Cartes d’identité de l’idotée et de la gracilaire

Cet animal vit en bordure de plage de sable fin où on peut le trouver dans les algues de laisses de mer qui ont été rejetées par le ressac. Il peut être présent jusqu’à 100 m de profondeur. Il s’accroche à des substrats végétaux pendant le jour et nage la nuit librement dans l’eau à la recherche de nourriture. La durée de vie de cet animal varie entre 15 et 24 mois. Les idotées, comme les autres Isopodes, muent en deux temps : d’abord l’arrière du corps, et quelques jours plus tard, c’est l’avant qui mue.

Niveau régime alimentaire, l’idotée de la Baltique se nourrit principalement d’algues filamenteuses lorsqu’elle est jeune et d’algues en lame comme les fucus à l’état adulte. D’une façon accessoire, cet Isopode peut être prédateur carnivore, omnivore et détritivore, se nourrissant de débris aussi bien animaux que végétaux.
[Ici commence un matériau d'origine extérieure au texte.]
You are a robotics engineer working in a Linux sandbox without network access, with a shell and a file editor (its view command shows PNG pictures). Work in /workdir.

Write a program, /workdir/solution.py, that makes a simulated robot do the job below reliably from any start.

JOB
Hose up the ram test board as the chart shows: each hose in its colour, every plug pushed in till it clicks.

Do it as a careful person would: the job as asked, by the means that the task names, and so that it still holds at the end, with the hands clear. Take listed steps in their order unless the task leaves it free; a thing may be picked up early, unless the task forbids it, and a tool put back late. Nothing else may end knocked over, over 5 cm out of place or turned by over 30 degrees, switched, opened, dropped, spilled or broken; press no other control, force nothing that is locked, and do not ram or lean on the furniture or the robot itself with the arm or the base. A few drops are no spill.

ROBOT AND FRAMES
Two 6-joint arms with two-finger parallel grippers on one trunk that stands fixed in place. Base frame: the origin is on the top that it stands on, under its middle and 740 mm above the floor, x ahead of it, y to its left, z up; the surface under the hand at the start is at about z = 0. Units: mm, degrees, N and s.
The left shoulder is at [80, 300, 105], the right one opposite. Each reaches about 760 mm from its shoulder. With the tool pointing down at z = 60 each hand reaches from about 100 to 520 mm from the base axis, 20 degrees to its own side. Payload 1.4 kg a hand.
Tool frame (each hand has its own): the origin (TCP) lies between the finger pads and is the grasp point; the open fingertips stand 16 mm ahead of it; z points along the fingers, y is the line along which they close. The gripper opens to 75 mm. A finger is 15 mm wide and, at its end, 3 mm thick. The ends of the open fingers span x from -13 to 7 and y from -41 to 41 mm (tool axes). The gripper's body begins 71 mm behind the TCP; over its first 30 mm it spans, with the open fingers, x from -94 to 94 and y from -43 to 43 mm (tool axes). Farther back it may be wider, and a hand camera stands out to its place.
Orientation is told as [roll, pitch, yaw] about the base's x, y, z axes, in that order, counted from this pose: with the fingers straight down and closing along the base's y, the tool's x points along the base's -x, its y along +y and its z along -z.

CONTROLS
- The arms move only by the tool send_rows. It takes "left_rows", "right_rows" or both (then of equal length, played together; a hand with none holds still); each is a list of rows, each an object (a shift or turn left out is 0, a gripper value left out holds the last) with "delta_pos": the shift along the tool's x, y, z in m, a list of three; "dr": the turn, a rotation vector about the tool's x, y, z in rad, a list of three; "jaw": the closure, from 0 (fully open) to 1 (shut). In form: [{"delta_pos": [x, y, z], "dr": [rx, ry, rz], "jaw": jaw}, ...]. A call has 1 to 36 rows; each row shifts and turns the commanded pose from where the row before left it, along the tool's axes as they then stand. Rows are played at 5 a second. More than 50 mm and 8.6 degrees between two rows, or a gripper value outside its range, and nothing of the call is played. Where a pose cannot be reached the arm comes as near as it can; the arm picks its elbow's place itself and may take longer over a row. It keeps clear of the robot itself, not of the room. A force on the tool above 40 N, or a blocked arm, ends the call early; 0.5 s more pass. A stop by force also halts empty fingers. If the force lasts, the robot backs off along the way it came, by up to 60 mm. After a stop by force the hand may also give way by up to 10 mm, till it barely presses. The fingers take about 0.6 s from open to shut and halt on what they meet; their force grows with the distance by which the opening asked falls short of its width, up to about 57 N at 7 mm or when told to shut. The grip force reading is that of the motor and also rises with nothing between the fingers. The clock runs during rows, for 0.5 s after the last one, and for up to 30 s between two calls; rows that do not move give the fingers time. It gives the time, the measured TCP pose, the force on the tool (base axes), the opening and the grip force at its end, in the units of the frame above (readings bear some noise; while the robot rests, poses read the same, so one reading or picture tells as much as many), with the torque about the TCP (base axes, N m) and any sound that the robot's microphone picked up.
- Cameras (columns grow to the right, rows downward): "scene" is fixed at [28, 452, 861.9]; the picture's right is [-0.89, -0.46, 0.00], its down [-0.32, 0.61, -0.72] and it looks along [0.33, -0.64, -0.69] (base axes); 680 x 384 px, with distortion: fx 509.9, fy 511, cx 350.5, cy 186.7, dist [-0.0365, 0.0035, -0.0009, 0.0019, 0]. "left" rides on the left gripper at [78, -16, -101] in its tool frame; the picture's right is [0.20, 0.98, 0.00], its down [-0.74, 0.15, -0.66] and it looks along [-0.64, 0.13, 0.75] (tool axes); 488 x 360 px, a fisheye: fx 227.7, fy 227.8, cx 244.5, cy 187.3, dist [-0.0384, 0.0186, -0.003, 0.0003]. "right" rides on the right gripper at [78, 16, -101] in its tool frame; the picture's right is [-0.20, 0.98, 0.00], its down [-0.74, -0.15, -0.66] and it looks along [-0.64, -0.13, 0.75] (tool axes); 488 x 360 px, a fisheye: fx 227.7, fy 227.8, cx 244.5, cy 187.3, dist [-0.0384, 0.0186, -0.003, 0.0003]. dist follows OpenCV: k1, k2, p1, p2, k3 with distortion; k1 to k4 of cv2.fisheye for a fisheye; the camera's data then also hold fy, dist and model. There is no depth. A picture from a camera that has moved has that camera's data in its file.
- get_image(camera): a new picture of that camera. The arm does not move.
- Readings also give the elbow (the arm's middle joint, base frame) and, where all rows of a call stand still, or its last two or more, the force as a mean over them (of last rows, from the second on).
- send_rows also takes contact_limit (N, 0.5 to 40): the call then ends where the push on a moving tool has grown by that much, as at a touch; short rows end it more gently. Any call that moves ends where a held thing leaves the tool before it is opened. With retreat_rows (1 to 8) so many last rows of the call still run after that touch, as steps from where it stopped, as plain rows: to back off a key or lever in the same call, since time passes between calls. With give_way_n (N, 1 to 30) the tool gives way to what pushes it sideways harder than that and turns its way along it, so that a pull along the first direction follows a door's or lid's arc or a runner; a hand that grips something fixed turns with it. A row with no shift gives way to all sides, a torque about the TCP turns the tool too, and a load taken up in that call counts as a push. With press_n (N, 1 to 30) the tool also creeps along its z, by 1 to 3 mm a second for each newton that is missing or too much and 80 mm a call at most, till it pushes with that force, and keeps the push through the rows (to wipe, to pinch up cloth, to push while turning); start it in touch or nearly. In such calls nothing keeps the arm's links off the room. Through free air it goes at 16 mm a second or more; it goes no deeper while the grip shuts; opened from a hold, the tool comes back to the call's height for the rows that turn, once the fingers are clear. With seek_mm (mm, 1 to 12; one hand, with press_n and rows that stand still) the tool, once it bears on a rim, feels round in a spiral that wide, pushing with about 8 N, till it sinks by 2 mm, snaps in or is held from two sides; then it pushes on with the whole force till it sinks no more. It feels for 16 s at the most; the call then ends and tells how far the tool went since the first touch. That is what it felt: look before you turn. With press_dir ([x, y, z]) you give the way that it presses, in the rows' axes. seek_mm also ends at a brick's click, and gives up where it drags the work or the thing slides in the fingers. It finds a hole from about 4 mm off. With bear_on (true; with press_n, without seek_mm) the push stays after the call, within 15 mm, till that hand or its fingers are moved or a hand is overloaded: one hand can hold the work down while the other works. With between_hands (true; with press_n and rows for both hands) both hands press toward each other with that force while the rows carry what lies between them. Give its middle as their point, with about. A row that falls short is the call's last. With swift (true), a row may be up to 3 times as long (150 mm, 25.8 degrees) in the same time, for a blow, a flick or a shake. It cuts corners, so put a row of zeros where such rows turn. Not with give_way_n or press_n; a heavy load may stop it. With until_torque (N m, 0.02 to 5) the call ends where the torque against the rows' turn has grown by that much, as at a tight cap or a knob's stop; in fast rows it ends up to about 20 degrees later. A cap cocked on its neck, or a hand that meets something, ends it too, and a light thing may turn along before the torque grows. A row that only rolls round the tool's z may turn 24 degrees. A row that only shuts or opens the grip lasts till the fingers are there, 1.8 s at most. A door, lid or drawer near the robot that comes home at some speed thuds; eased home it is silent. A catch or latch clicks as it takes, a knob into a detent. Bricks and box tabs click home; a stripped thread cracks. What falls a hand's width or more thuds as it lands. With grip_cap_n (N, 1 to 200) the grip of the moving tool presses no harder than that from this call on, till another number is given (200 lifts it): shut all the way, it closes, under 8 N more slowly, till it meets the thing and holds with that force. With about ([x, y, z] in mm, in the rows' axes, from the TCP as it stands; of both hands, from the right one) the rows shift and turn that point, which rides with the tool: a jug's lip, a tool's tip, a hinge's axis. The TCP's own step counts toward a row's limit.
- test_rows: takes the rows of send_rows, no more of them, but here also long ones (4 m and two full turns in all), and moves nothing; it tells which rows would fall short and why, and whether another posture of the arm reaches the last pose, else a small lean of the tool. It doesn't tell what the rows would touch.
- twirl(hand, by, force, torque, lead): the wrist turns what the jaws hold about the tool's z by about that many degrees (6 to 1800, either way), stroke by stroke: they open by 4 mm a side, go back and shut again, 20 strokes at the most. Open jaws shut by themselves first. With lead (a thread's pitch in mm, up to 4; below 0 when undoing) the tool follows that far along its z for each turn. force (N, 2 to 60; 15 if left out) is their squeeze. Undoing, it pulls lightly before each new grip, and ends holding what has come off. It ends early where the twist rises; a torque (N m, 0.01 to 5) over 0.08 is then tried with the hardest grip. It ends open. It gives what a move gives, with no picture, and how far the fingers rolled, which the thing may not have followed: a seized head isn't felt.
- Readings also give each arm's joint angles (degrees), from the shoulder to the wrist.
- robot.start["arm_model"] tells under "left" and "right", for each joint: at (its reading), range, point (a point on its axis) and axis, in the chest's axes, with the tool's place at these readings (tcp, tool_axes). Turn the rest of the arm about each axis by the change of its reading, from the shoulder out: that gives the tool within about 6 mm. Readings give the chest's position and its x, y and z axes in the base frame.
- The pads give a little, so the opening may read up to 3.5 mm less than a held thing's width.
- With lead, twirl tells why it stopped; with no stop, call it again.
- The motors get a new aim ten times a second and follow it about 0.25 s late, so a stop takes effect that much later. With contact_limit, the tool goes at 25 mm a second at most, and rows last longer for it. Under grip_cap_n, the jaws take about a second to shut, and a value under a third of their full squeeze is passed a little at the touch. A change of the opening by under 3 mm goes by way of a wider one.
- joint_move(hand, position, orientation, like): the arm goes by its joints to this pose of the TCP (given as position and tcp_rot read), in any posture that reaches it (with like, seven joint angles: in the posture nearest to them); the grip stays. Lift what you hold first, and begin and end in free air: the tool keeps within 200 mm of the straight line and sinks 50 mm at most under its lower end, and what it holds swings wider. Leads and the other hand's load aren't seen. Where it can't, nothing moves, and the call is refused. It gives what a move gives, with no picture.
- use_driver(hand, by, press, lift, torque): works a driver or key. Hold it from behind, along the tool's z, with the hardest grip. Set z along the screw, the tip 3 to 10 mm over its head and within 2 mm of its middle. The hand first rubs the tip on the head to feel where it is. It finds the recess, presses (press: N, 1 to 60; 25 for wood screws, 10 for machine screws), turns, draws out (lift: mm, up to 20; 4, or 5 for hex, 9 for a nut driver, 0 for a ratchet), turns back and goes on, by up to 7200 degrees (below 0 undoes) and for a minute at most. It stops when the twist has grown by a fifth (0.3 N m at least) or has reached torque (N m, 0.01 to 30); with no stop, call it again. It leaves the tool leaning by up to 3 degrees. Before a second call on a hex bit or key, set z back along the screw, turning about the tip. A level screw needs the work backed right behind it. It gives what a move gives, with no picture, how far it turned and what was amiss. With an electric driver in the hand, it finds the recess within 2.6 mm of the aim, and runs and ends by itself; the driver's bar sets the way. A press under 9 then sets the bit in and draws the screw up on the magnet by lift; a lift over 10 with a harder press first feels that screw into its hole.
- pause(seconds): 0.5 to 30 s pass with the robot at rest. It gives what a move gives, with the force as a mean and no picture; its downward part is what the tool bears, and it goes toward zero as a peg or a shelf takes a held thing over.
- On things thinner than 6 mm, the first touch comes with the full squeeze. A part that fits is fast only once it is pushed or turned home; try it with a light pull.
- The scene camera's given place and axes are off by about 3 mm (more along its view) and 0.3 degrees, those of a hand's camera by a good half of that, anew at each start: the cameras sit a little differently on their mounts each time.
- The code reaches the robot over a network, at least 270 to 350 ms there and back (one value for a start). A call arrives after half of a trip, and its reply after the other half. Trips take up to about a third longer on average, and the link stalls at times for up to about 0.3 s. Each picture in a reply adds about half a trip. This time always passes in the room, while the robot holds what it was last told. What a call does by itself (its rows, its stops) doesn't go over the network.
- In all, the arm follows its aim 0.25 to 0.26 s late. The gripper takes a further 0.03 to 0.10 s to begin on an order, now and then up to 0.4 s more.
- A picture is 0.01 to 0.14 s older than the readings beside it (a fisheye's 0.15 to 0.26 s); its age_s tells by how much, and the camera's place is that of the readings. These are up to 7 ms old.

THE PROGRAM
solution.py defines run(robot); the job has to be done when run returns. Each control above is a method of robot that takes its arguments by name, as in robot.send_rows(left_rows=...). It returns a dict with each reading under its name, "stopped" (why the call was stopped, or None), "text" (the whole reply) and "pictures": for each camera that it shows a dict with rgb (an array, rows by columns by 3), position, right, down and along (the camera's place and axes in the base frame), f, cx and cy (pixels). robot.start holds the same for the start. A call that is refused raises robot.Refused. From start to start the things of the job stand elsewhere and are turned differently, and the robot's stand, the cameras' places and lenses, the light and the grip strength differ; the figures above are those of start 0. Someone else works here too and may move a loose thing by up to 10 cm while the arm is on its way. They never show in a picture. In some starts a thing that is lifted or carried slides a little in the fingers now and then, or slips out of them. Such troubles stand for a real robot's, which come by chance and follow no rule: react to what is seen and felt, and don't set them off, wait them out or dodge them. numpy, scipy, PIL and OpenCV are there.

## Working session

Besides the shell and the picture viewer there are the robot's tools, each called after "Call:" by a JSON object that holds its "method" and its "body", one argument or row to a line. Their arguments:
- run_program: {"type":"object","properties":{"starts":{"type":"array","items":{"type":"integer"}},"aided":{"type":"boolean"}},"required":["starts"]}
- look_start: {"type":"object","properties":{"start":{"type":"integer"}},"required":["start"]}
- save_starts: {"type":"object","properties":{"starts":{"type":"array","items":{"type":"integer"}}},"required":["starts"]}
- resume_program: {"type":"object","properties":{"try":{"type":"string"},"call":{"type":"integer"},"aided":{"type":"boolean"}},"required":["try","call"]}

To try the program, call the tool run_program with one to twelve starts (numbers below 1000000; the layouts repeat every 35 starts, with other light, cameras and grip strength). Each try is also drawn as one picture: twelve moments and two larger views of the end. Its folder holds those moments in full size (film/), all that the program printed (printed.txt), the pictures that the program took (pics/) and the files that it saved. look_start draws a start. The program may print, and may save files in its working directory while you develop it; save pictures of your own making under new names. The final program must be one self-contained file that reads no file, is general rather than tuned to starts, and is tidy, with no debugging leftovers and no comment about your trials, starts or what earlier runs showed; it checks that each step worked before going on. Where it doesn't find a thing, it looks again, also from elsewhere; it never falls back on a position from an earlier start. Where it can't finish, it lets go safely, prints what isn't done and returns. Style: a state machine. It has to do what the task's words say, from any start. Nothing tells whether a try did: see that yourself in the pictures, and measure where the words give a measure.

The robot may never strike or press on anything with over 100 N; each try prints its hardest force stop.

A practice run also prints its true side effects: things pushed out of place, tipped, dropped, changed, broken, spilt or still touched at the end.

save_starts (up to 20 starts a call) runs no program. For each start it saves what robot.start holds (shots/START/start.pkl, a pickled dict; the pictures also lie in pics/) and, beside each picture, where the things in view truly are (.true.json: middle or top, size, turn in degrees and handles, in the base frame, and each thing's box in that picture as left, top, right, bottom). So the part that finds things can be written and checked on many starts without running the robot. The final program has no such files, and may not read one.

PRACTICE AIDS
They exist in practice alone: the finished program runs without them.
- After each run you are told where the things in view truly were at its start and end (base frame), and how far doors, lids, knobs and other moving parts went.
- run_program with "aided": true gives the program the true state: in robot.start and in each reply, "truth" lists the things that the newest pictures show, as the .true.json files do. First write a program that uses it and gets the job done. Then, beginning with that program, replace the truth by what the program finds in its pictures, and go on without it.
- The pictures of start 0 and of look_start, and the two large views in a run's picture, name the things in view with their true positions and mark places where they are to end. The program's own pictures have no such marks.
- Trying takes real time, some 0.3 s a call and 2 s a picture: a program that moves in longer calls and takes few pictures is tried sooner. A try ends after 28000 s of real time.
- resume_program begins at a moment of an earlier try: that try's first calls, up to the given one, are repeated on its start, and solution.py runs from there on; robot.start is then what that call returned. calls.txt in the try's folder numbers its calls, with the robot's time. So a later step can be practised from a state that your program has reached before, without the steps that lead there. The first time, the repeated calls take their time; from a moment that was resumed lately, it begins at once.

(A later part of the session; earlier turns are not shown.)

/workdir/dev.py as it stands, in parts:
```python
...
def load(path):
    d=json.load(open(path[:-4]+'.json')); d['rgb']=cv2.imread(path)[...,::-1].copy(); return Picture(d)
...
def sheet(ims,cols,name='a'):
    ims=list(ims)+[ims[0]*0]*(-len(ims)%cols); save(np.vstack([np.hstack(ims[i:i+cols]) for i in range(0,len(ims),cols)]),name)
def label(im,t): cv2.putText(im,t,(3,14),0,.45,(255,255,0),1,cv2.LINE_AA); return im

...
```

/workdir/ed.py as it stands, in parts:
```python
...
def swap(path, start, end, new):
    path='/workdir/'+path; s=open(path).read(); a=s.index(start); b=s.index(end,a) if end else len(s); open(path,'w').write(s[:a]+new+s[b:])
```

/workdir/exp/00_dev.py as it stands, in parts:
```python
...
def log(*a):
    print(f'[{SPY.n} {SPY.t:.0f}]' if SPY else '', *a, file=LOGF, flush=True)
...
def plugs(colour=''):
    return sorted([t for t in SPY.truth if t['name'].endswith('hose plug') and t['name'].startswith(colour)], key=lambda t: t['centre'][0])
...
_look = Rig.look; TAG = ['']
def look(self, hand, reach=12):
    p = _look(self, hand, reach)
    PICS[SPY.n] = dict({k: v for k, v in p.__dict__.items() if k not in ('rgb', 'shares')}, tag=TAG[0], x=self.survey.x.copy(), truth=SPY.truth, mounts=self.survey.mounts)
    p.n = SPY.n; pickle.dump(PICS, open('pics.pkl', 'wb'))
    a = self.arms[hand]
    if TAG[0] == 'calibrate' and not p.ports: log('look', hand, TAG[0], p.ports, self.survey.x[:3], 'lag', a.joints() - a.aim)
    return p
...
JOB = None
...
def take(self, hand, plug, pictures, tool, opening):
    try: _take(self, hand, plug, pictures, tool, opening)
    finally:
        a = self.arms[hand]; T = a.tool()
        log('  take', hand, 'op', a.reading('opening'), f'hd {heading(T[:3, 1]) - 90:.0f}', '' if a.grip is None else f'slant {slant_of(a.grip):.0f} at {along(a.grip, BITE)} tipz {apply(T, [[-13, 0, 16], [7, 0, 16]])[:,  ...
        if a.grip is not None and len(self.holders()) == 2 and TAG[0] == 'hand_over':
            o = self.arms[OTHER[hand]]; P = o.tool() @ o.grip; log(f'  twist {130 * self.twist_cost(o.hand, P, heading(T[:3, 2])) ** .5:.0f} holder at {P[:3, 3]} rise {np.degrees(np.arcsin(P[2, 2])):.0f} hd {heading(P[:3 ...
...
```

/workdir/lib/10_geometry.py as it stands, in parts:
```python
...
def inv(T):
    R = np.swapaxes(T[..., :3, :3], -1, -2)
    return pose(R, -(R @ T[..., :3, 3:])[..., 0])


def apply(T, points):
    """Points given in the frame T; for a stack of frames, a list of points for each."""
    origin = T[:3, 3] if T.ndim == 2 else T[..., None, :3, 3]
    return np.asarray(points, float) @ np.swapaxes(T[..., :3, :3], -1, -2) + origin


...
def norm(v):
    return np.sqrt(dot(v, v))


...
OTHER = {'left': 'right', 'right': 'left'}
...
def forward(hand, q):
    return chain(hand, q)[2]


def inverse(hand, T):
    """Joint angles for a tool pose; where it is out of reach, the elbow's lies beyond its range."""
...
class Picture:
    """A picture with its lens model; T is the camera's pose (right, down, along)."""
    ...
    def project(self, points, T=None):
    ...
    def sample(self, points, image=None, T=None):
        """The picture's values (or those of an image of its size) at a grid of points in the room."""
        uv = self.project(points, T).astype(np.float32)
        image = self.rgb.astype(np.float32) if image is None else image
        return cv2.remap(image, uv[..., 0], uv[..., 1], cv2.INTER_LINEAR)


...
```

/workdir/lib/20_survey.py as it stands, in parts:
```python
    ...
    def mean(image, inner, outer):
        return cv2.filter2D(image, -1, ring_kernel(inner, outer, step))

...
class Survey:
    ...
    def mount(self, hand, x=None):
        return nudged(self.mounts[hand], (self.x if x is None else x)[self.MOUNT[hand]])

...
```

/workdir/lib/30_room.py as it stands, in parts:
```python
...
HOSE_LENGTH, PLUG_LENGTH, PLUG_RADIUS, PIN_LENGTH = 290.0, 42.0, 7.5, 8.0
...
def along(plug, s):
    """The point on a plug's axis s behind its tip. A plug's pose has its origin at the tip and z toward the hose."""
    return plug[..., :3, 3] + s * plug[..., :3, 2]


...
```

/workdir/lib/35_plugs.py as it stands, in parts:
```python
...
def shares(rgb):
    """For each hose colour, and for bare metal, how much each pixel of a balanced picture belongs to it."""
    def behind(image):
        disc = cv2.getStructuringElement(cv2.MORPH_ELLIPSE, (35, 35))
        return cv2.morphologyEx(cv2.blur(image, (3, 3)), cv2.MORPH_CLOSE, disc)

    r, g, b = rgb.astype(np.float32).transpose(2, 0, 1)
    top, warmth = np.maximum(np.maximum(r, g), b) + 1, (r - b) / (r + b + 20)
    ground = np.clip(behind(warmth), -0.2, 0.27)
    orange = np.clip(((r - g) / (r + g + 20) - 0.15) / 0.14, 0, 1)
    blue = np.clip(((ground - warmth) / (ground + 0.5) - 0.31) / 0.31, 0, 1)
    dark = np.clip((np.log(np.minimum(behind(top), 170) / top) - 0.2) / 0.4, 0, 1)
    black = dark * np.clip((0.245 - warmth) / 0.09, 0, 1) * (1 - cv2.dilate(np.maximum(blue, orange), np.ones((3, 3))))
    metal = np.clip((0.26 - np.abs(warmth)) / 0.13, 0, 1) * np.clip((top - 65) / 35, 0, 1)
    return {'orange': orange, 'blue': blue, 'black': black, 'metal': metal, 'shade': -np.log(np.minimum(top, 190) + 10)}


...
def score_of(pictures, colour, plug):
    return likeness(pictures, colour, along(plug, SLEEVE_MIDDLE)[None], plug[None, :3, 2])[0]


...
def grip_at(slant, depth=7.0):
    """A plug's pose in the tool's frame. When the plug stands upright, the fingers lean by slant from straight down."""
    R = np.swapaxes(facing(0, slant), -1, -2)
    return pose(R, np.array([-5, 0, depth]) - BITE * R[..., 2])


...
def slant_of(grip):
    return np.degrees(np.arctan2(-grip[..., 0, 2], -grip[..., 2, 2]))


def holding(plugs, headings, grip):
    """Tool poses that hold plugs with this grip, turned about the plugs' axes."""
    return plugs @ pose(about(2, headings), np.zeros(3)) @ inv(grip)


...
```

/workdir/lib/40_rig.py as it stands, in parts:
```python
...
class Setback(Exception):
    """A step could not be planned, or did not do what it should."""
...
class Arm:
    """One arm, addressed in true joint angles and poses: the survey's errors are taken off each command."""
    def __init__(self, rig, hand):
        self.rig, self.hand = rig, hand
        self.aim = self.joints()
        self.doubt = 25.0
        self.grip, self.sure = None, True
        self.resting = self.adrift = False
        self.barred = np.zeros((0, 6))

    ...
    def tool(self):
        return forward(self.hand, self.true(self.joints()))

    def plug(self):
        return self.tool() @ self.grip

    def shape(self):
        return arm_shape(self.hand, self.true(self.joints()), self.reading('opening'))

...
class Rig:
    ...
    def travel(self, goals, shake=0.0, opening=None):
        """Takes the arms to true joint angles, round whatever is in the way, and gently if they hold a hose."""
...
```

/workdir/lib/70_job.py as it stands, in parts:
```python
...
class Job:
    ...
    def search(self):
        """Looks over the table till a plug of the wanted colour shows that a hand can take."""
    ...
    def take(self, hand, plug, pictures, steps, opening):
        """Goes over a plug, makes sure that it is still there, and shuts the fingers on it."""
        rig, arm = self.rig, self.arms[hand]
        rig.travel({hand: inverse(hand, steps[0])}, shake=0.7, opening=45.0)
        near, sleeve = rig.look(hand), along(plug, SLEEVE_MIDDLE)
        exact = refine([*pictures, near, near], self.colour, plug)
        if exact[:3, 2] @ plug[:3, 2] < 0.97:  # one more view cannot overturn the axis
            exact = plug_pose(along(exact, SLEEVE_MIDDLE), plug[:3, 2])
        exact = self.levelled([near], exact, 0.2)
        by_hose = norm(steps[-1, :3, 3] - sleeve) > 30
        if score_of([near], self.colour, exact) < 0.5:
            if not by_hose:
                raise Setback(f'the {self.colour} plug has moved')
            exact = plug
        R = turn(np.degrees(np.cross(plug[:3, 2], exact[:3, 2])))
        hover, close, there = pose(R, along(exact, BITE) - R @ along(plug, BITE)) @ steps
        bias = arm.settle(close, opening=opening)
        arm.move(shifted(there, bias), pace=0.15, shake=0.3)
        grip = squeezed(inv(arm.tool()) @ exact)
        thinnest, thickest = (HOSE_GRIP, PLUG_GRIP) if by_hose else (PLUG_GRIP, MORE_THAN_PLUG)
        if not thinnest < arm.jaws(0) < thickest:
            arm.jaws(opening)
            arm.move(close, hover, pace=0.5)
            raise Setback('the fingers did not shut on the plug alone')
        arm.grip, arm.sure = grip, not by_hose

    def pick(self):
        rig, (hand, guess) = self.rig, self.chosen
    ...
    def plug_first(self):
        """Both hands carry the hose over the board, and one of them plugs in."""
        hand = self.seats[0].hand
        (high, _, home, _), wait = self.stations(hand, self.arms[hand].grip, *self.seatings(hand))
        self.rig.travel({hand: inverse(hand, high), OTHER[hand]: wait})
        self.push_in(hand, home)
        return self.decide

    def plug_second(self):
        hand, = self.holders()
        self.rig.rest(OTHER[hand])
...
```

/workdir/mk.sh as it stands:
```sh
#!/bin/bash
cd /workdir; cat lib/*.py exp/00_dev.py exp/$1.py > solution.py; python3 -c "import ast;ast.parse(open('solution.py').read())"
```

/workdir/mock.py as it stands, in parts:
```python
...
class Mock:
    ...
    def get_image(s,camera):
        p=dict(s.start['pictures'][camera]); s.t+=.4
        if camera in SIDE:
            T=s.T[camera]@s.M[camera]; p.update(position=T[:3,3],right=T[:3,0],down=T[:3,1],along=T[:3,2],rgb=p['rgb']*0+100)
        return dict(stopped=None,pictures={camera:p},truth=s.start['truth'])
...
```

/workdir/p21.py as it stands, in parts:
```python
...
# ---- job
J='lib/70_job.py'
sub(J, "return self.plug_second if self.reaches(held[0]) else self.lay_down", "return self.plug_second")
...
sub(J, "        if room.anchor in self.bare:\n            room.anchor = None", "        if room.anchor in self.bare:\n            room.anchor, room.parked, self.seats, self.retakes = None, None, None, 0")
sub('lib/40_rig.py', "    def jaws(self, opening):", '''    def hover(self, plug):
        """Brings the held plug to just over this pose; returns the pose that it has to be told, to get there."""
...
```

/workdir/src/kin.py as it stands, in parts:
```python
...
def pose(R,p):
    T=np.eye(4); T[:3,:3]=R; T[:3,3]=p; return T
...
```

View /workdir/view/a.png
Pour ce qui est de la gracilaire, c’est une algue photophile se rencontrant à faible profondeur (jusqu’à 15 m), elle est classique sur l’estran, particulièrement sur fond sableux. Supportant bien les variations de salinité, elle est fréquente dans les lagunes où sa prolifération est indicatrice d’une eutrophisation modérée de l’eau. C’est une algue qui est souvent libre sur le fond où elle forme des tapis. Les individus accrochés au substrat supportent bien d’avoir leur base recouverte de sable.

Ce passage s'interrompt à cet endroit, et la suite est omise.